When a Workaround Gap Points to a Bigger Recovery Problem

Sometimes the workaround is weak because the documentation is weak.

Sometimes it is weak because the recovery design is weak.

That is an important distinction. If the workaround can only support a tiny fraction of the needed volume, depends on unavailable data, or creates control issues the organization cannot tolerate, the answer may not be to write a better procedure. It may be to revisit the recovery strategy, staffing model, system dependency, or tolerance assumptions behind the process.

That is usually the point where outside help becomes useful. MHA can help teams decide whether they need a tighter manual procedure, a stronger recovery procedure, or a bigger redesign of the recovery approach.

Conclusion

A manual workaround is not ready because someone says it exists.

It is ready when the steps are documented, the materials are known, the people are identified, the limits are understood, and the process has been tested enough to show where it breaks.
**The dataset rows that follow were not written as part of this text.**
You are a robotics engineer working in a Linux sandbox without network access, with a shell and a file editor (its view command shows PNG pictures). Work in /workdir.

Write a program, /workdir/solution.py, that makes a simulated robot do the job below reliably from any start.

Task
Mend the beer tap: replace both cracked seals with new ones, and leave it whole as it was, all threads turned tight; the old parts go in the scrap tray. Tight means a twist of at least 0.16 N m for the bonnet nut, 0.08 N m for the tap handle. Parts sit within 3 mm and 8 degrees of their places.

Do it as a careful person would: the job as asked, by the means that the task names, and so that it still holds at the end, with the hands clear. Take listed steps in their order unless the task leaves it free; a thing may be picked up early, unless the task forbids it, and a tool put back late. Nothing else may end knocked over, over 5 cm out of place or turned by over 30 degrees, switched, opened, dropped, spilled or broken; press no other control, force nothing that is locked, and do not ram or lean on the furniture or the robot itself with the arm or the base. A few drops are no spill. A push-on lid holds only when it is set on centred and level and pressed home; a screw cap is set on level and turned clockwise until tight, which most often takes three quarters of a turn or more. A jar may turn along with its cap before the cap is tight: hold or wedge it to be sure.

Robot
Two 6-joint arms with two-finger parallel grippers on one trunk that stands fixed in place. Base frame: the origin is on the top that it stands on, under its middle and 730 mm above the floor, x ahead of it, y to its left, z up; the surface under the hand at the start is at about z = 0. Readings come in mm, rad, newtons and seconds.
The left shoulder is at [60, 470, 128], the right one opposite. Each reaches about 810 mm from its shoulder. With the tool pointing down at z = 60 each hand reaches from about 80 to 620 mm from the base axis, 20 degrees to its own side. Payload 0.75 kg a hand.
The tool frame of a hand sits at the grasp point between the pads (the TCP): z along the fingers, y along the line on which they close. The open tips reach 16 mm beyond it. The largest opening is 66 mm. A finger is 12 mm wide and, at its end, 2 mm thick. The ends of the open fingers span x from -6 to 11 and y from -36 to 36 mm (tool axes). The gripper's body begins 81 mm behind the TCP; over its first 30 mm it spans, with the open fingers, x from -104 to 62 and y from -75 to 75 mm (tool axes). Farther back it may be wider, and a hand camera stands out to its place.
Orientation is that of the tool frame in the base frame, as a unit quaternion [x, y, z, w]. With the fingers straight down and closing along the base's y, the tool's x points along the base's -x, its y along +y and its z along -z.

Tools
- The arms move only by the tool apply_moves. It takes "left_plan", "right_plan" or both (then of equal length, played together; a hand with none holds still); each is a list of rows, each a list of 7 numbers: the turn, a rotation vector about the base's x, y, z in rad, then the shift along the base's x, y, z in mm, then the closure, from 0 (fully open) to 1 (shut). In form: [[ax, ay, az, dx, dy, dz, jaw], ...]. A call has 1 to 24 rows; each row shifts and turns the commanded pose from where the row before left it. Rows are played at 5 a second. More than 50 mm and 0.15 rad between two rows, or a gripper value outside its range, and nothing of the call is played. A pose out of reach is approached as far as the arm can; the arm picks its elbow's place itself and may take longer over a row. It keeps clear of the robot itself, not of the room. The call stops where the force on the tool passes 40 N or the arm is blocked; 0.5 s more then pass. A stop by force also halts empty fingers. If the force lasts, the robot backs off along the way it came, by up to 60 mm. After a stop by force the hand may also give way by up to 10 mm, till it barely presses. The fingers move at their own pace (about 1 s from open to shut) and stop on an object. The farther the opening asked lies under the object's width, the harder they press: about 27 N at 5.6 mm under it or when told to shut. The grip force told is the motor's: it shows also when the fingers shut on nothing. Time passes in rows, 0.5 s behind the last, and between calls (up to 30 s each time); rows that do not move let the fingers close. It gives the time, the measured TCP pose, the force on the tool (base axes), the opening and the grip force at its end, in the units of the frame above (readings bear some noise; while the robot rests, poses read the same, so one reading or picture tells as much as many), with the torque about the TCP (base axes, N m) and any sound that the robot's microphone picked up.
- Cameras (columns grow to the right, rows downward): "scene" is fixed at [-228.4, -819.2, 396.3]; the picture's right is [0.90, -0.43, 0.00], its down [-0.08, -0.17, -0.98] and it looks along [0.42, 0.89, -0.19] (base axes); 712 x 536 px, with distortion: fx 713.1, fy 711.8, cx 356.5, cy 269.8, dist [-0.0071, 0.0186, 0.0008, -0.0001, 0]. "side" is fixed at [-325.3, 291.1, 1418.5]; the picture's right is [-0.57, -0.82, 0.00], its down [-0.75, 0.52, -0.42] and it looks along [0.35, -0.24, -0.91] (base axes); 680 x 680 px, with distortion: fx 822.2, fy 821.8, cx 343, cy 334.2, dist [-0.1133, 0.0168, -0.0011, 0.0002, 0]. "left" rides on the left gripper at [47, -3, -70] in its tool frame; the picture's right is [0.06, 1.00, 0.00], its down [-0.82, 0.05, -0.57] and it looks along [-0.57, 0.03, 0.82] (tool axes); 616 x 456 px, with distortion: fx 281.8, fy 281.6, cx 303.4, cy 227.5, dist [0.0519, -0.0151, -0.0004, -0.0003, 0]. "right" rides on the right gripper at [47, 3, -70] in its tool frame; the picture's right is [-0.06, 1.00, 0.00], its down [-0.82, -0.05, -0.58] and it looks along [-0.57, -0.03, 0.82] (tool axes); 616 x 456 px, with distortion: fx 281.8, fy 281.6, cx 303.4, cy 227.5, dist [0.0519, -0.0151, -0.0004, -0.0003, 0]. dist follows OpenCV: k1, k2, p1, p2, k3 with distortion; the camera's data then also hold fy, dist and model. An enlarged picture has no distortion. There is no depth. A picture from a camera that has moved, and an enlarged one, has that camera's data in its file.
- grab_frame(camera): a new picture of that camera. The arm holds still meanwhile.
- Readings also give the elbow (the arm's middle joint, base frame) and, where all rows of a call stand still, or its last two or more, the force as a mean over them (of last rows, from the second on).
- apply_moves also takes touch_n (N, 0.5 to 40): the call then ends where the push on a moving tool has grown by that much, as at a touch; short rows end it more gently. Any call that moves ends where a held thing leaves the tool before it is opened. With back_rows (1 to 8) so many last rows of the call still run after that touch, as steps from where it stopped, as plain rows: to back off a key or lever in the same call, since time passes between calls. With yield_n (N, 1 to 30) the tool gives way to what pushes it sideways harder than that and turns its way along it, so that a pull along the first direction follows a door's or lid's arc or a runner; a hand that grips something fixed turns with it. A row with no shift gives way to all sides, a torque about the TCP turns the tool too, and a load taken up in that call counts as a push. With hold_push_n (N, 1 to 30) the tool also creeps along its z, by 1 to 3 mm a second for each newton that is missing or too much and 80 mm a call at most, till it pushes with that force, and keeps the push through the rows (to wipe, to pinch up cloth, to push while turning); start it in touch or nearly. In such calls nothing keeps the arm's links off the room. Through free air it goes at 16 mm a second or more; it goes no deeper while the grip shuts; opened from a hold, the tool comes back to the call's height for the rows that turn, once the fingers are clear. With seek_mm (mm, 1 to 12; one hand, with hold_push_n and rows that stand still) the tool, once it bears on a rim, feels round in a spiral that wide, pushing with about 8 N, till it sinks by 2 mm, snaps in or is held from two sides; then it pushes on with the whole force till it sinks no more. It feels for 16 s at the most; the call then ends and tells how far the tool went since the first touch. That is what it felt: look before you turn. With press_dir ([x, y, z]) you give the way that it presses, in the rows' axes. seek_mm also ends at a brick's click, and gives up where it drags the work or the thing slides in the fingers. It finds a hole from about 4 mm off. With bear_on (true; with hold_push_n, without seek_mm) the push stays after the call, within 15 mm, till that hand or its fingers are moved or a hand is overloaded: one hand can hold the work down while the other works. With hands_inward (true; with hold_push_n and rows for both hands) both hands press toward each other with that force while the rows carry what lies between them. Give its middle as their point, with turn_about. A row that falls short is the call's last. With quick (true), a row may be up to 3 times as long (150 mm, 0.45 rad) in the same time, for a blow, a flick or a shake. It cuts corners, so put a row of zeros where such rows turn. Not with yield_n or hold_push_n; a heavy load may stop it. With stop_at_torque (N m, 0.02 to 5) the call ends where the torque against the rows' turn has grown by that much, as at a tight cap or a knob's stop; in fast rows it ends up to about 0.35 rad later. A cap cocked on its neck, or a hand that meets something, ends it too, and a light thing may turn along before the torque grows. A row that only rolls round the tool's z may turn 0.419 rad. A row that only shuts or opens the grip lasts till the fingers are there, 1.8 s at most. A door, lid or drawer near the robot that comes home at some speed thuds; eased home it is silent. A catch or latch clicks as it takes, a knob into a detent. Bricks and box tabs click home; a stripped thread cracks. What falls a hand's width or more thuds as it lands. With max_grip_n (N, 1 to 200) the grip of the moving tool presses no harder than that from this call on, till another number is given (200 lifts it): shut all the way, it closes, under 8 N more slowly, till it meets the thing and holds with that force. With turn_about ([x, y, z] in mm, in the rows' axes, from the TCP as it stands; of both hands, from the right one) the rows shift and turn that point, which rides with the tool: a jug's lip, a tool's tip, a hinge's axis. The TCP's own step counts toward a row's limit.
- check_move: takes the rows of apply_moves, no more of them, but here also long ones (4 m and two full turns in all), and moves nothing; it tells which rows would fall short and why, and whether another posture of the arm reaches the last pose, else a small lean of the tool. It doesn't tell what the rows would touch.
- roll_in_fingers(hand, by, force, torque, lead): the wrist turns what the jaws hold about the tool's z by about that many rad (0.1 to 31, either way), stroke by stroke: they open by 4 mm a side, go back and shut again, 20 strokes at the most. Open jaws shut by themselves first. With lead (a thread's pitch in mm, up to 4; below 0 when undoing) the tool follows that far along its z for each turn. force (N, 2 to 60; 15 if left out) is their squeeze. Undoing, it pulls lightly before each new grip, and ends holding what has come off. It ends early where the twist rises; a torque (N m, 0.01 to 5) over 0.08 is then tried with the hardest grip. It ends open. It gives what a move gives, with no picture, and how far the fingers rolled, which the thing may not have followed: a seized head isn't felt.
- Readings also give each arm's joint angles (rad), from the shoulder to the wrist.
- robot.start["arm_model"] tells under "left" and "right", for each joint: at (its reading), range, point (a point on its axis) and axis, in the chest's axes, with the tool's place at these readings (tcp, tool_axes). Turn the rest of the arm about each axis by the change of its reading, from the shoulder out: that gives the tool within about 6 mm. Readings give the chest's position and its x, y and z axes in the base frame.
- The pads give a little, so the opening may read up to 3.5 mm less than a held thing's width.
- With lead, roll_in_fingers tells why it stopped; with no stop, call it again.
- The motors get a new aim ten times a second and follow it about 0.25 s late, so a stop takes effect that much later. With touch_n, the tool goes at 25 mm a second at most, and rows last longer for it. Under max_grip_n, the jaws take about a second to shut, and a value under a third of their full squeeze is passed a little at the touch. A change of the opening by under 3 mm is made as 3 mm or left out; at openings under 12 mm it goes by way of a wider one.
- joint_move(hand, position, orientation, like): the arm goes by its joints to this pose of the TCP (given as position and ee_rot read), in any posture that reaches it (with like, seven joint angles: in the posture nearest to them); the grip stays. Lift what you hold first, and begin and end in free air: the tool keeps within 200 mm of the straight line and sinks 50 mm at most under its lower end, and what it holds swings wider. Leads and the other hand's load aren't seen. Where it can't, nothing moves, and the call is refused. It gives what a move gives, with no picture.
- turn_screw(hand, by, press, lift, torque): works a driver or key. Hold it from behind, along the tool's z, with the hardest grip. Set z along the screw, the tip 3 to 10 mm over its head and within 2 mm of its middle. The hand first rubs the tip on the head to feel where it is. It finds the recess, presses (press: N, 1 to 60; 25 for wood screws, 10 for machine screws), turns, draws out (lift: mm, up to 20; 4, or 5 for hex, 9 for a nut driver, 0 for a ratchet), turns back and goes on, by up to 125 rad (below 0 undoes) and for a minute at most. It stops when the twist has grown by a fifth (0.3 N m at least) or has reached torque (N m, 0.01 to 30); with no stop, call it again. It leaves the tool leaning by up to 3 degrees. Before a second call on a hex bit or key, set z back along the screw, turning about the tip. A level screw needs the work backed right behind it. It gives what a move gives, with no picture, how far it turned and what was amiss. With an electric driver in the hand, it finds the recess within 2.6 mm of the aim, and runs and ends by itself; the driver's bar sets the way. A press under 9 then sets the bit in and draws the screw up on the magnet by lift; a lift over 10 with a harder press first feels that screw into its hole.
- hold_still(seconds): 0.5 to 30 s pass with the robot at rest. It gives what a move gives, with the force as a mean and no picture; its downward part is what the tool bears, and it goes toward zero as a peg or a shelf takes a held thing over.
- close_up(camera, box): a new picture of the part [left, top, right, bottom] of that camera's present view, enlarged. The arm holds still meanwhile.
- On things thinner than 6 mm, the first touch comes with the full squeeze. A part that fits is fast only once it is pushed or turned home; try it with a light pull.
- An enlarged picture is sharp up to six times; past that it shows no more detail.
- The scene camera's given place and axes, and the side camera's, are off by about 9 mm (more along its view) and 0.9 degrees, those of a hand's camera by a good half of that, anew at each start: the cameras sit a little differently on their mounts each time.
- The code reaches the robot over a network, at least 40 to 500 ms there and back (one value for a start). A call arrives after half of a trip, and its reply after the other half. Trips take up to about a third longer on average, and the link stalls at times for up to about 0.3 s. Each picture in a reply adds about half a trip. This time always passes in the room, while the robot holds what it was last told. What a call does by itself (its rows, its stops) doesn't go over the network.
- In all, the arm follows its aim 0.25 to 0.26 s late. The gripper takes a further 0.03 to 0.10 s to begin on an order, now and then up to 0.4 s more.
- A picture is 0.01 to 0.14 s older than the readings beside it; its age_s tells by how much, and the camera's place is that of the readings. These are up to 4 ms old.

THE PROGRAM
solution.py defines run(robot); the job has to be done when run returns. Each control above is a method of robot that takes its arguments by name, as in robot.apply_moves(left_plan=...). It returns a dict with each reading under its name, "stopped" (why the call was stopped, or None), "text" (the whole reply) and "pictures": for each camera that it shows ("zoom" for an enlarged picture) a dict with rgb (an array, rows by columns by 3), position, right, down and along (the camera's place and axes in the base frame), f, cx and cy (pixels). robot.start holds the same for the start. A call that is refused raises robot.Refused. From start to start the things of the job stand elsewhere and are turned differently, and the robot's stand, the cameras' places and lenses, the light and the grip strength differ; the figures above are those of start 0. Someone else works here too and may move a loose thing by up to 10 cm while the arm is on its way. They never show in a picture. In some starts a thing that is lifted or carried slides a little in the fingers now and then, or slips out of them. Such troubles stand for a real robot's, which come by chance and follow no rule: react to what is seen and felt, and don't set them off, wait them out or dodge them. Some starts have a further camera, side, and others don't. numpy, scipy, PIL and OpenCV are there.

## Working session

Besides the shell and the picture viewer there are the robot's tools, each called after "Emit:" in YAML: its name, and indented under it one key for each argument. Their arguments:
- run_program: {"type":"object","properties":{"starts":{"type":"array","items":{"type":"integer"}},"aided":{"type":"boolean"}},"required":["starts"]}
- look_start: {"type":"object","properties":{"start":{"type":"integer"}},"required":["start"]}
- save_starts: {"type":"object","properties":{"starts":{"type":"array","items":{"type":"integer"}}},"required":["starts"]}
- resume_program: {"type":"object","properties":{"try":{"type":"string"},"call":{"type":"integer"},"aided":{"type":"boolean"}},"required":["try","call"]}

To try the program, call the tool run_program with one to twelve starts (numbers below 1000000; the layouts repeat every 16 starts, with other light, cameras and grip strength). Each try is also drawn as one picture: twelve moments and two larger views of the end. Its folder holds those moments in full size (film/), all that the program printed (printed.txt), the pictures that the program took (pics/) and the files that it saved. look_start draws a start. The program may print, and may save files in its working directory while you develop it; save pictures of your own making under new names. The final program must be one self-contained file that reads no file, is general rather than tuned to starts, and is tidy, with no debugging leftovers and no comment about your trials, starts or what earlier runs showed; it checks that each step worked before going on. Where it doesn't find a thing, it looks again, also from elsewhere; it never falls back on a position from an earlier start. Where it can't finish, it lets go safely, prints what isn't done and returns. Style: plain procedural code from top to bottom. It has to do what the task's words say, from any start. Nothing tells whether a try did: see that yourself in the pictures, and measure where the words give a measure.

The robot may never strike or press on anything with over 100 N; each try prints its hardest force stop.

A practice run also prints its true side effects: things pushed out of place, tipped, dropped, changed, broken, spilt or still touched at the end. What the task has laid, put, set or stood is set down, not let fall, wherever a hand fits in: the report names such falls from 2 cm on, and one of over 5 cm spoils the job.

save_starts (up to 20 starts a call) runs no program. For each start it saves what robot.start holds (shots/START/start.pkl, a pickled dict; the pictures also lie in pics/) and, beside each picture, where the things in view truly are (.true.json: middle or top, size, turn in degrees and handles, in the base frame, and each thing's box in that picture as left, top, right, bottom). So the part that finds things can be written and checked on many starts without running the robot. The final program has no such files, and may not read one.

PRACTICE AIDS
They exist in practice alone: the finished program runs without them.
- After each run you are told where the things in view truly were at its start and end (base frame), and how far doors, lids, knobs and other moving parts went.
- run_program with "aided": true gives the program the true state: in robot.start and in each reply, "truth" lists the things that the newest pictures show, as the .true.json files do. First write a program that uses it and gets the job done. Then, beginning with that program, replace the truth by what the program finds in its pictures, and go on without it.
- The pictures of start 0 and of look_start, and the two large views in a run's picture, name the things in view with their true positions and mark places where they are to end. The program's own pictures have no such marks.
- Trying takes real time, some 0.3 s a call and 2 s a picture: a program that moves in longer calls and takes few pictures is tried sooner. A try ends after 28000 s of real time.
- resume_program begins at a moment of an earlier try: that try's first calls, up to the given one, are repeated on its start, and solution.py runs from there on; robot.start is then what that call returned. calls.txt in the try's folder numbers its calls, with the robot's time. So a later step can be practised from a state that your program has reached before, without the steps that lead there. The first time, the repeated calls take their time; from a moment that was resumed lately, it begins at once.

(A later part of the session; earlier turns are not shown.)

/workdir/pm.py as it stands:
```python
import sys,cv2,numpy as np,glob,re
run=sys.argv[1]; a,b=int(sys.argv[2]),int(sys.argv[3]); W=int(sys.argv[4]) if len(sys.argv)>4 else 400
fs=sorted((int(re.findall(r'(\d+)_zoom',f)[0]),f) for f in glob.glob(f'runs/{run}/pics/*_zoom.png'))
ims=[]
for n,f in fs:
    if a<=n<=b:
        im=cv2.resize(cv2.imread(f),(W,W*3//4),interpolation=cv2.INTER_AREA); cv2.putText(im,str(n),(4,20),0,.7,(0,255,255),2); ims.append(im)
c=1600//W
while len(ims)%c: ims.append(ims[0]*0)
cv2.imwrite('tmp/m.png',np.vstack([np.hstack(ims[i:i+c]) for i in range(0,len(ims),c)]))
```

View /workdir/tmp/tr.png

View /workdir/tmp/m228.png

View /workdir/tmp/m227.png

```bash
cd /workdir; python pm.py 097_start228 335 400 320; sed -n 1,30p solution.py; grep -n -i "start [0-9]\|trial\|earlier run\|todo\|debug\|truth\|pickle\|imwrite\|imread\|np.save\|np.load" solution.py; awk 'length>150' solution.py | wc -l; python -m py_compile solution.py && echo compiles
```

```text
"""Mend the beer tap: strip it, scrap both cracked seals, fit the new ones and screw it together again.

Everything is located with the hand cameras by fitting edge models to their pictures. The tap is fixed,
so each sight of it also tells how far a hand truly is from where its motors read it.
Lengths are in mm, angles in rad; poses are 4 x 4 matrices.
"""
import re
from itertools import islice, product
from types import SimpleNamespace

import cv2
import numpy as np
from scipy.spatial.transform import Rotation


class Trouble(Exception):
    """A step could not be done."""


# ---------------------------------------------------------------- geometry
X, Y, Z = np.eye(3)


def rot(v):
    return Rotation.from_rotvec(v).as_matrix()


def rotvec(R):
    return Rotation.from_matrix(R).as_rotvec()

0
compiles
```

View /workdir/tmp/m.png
That is what turns a workaround from tribal knowledge into a usable recovery bridge.

FAQ

What are manual workarounds in business continuity?

Manual workarounds are alternate processing methods used when the normal system-based way of doing a process is unavailable, usually for a short-term disruption.

How do you document a manual workaround?

Document the trigger, scope, steps, required forms and materials, responsible people, time limits, and the handoff back to normal processing. Ready Business specifically says to document the forms and resource requirements needed for manual workarounds.

How often should workaround procedures be tested?

They should be exercised on a scheduled basis and updated from lessons learned, especially after tests, exercises, and real disruptions. NIST guidance supports that pattern as practical contingency-planning discipline.

When does a manual workaround become a recovery design issue?

It becomes a bigger recovery design issue when the workaround cannot support realistic volumes, depends on unavailable data or people, or creates control or compliance issues the organization cannot tolerate for the required duration.